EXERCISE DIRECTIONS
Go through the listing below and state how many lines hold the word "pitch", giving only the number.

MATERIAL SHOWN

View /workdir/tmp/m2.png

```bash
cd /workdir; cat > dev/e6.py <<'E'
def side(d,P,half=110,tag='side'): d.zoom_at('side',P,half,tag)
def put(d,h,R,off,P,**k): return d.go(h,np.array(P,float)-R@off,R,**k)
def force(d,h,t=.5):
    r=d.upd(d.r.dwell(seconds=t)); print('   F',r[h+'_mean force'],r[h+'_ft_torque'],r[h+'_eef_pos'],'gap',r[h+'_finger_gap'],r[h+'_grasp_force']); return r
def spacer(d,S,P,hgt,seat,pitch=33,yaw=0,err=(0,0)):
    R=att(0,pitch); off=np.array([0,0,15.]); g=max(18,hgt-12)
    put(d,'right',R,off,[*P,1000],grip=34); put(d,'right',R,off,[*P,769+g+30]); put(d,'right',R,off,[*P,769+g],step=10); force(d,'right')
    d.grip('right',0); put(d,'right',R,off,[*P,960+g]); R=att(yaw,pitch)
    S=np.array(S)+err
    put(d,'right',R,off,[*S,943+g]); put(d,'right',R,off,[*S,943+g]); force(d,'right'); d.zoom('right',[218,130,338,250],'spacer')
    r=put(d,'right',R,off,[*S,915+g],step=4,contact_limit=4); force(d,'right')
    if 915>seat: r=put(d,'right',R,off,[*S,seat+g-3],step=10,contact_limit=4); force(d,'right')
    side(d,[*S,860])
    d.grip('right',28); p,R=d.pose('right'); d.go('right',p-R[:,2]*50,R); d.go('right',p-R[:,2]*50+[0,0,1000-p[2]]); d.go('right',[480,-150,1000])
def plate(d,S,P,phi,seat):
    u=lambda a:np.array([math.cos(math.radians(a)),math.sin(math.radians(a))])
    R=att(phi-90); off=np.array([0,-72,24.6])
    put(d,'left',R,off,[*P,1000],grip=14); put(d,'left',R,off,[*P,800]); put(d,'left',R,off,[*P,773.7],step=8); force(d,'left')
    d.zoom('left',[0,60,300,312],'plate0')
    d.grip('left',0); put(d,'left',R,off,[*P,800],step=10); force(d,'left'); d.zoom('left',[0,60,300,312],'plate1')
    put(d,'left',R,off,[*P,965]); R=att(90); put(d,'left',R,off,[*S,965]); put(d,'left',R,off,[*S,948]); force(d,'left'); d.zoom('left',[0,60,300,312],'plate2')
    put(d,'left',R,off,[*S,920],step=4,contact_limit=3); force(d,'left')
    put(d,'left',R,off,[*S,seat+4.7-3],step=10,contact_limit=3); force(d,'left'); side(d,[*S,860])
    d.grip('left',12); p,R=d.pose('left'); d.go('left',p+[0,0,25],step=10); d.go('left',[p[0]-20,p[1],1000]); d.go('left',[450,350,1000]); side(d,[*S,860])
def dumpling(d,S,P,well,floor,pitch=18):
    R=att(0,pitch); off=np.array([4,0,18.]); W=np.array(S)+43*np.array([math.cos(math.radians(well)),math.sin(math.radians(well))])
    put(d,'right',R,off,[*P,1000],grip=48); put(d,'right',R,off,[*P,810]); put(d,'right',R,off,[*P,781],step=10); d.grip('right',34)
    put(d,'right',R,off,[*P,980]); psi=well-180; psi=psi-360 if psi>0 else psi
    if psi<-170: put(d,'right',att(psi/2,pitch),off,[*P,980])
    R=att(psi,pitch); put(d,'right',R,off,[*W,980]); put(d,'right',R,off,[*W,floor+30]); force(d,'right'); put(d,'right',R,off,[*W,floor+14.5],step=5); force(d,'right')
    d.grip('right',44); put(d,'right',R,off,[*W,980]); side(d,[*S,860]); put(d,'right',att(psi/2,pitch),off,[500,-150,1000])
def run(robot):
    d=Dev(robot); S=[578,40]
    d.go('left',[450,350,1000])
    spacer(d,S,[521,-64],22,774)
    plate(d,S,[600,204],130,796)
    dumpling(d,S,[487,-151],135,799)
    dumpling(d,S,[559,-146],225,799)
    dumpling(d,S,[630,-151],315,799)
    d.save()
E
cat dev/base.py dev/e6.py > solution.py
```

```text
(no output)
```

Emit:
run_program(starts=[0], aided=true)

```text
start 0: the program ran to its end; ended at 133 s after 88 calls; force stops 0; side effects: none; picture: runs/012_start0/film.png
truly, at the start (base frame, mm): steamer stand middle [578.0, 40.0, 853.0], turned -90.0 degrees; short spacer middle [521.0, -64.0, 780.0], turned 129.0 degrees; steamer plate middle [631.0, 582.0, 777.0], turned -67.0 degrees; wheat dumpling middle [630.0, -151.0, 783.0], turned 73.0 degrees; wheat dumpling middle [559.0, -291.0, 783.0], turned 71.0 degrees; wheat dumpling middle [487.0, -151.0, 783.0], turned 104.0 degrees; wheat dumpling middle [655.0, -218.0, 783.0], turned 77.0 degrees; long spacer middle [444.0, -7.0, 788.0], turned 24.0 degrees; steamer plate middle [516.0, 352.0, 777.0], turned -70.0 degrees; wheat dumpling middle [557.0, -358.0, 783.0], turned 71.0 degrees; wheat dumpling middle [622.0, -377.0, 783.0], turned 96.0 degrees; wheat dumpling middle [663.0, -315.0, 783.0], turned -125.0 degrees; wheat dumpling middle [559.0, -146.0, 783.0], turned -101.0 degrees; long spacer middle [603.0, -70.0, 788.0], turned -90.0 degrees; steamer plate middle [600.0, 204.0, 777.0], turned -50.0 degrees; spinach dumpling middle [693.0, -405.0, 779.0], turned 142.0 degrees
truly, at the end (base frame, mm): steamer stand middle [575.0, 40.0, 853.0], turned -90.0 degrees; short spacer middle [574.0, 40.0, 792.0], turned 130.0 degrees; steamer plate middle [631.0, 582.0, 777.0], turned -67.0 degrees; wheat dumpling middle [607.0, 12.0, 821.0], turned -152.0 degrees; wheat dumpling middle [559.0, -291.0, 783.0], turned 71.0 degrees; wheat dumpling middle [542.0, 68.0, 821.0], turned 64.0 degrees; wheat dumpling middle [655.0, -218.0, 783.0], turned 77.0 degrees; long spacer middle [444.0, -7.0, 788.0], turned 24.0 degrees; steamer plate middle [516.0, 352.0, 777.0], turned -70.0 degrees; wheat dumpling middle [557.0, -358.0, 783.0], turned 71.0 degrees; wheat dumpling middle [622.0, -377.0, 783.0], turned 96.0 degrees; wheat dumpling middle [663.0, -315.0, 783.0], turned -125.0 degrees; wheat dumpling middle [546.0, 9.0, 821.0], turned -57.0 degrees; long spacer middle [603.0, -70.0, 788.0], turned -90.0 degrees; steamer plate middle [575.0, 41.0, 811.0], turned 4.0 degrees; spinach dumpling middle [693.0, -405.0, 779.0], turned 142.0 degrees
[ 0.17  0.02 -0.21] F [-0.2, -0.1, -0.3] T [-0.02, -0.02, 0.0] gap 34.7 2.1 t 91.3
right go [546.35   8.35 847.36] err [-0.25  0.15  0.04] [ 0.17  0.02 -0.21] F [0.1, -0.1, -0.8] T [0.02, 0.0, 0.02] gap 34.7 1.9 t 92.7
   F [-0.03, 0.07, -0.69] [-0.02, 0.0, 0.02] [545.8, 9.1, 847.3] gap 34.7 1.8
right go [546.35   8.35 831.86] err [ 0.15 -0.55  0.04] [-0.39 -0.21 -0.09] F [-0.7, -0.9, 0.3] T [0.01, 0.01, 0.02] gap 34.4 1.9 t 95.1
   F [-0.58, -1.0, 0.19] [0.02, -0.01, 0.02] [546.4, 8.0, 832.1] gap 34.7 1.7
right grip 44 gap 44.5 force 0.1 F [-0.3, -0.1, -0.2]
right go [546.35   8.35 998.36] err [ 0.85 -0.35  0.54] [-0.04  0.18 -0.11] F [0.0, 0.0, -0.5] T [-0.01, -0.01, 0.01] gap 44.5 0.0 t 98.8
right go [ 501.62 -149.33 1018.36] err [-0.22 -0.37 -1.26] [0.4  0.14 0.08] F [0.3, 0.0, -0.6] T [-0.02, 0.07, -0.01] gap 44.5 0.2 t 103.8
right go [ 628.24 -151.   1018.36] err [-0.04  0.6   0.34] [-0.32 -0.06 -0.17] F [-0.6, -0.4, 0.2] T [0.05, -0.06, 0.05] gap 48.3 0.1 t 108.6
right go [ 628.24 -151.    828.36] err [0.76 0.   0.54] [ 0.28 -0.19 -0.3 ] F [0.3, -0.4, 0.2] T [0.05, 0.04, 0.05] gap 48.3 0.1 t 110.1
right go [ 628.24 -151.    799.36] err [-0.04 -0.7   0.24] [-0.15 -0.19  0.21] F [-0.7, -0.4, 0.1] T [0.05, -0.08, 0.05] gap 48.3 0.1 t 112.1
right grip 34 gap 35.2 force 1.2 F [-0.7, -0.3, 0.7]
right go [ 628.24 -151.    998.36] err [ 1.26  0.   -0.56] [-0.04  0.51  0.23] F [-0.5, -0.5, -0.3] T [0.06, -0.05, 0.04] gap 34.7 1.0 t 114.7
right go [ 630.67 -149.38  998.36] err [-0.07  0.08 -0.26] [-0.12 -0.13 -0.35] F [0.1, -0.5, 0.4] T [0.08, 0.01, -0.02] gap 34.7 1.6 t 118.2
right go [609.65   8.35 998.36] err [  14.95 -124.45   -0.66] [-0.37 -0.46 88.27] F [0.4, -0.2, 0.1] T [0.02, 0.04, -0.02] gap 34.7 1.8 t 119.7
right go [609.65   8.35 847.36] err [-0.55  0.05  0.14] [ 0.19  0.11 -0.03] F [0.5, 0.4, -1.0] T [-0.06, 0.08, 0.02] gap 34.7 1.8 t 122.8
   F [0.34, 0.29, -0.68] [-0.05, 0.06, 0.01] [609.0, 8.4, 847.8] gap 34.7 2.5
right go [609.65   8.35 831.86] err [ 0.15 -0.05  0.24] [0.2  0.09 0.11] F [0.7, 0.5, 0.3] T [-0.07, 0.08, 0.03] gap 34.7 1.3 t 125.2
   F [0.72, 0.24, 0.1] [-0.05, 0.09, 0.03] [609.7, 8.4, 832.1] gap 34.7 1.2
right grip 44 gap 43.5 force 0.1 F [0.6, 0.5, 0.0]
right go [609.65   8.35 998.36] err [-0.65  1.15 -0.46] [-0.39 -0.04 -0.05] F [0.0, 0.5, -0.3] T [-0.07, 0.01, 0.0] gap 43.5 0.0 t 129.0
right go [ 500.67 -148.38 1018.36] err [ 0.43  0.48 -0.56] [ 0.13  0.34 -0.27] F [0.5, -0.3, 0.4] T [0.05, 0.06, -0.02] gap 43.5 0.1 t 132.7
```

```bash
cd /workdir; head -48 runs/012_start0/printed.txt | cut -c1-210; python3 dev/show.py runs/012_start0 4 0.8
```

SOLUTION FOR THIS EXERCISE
8